Roasting the Mosting: Austin’s Cuvée Coffee named among America’s best

Logan Dubel, Senior Life&Arts Reporter

When Mike McKim lost his telecommunications job in the early 2000s, he said he wanted to find a craft, not just a job. After visiting his coffee roasting uncle, he bought a roaster, and his imagination started brewing. 

“It’s like every craft brewery owner you’ve ever met,’” McKim said. “They start making beer in their garage and give it to friends and family, who tell them it’s delicious. Then, one day, you’re like, ‘Maybe I’ll open a brewery.’ I was super into the craft of roasting, and there wasn’t a lot of science known at the time. I was at the forefront.”

Sixteen years after falling in love with roasting, McKim opened Cuvée Coffee on East 6th Street in 2014, featuring a bar pouring coffee from beer taps and airy blue walls designed with guitars and cacti. Earlier this month, Trips to Discover named Cuvée one of the top 25 coffee shops in the country. The business — which put specialty, custom-roasted coffee on the map in Texas — currently boasts two coffee bars, an expanding brewery and an online store. 


Years before opening his café, McKim sold espresso machines and roasted coffee in a warehouse on weekends after discovering his passion. Cuvée slowly started appearing in independent shops and on shelves at H-E-B. 

The company hit its stride in 2011, inventing specialty coffee staples, such as the nitro cold brew, brewing coffee like canned beer and popularizing cold coffee. Their signature foam’s creamy texture commonly appears in Starbucks drinks today. When making its nitrogenated cans, Cuvée adds widgets — devices also used by Guinness beer — to imitate a fresh taste. 

McKim’s son, Cole, grew up around Cuvée, and now at 21, manages the brewery. Even as a child, he said he felt pride in the brand.

“The coolest part was walking through the grocery store, seeing the product on the shelf and people buying it; I just wanted to go up to them and say, ‘I made that,’” Cole said. “It’s craftsmanship, and people use coffee to get up in the morning, so I feel like I’m helping the world.”

Although Cuvée pioneered specialty coffee, Mike McKim said he prioritizes accessibility from the roastery to the register. 

“Specialty coffee can be intimidating and elitist,” McKim said. “One of the speeches I give to our new staff is that as a barista, this is not your platform to amaze people with your knowledge but to serve them exactly what they want. If they have questions, make them feel comfortable if they don’t know what to order.” 

Gabriel Farrow, who graduated from UT in 2021, frequently shares food reviews on TikTok and said he found Cuvée while searching for a new coffee adventure. 

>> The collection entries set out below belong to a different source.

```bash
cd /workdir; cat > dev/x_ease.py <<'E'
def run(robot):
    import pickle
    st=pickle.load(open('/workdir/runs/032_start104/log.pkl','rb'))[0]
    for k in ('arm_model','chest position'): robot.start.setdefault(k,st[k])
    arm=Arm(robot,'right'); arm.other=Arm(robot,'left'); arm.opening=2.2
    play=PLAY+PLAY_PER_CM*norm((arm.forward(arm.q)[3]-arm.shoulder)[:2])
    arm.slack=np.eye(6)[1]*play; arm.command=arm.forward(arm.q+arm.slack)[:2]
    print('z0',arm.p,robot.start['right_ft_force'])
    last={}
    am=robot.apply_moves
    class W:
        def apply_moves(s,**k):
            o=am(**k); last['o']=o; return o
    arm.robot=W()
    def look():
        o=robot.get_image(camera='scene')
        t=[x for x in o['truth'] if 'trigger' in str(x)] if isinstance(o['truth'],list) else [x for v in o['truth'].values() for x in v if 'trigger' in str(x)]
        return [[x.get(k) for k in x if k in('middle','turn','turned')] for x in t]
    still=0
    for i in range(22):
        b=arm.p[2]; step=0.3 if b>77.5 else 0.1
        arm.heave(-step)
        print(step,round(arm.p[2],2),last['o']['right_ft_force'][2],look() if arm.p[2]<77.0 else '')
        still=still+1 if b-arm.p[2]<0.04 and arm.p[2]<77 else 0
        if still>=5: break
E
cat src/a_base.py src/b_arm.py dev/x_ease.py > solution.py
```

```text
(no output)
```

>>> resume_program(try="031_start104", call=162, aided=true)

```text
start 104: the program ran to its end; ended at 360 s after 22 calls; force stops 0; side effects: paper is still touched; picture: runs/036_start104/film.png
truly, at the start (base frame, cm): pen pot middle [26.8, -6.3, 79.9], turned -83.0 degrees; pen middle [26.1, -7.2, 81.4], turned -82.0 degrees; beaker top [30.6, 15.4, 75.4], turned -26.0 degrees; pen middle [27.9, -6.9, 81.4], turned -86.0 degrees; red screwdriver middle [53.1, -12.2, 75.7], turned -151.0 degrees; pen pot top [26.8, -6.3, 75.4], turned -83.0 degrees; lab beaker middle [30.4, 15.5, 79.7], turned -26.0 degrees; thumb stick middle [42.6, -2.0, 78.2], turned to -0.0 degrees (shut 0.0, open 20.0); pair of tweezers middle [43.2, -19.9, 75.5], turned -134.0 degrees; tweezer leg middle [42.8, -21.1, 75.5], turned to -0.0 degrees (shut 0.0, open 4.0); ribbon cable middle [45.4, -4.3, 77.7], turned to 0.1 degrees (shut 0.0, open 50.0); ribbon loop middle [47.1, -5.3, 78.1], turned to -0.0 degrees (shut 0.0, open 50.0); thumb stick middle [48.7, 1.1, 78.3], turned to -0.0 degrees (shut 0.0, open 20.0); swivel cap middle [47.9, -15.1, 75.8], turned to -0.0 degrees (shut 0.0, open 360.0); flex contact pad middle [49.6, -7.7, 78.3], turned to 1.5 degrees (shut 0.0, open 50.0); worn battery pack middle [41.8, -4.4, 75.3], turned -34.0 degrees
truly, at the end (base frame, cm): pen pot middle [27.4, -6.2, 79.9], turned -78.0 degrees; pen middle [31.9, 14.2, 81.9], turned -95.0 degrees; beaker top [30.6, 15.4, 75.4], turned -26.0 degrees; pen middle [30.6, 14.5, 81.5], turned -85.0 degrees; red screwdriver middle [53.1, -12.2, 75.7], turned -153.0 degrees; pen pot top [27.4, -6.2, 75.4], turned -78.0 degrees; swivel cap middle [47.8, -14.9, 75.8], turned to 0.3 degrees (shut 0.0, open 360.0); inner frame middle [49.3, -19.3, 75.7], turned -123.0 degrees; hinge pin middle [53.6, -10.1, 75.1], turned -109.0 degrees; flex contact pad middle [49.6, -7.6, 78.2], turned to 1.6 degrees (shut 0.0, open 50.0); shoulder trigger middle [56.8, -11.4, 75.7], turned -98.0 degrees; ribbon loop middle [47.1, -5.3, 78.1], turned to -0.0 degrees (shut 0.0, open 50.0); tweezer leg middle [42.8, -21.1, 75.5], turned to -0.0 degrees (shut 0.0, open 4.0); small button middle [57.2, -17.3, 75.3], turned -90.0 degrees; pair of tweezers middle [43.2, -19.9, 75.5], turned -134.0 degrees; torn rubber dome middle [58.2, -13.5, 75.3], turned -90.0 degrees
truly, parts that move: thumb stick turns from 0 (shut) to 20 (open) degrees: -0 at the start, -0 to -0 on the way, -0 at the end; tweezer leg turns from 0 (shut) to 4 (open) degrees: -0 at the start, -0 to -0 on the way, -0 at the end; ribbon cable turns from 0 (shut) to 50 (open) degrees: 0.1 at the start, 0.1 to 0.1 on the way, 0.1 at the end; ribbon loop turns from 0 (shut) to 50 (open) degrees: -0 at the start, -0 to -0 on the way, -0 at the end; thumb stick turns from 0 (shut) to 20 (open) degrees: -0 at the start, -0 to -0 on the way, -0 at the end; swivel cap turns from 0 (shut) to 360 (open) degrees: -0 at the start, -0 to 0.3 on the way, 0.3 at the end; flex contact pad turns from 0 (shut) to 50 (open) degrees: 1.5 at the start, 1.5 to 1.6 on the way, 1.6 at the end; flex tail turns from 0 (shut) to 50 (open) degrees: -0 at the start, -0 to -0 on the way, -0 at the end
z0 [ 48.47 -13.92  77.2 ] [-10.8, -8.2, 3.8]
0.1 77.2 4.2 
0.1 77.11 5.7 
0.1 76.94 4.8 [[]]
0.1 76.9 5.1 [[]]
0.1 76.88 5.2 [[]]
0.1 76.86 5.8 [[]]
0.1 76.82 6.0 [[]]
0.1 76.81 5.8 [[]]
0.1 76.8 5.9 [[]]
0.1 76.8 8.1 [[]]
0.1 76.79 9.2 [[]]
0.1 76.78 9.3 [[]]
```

“It’s a quintessentially awesome vibe… You get attached,” Farrow said. “It encapsulates Austin, Texas. The baristas are super friendly and open-minded, and it’s a welcoming experience from the get-go … They are on national lists because their coffee is damn good.” 

McKim recently opened another shop, C Bar, which offers coffee cocktails along 48 East Ave. Even as the company grows, McKim said seeing his brand recognized feels humbling.

“We’re on a list like this because we’ve been doing this a long time,” McKim said. “My frontline staff feels pride when they see something like this. Being first to market (specialty coffee), as sexy as that sounds, was difficult. There’s the saying that pioneers get all the arrows and settlers get all the land, and we’ve always been pioneers.”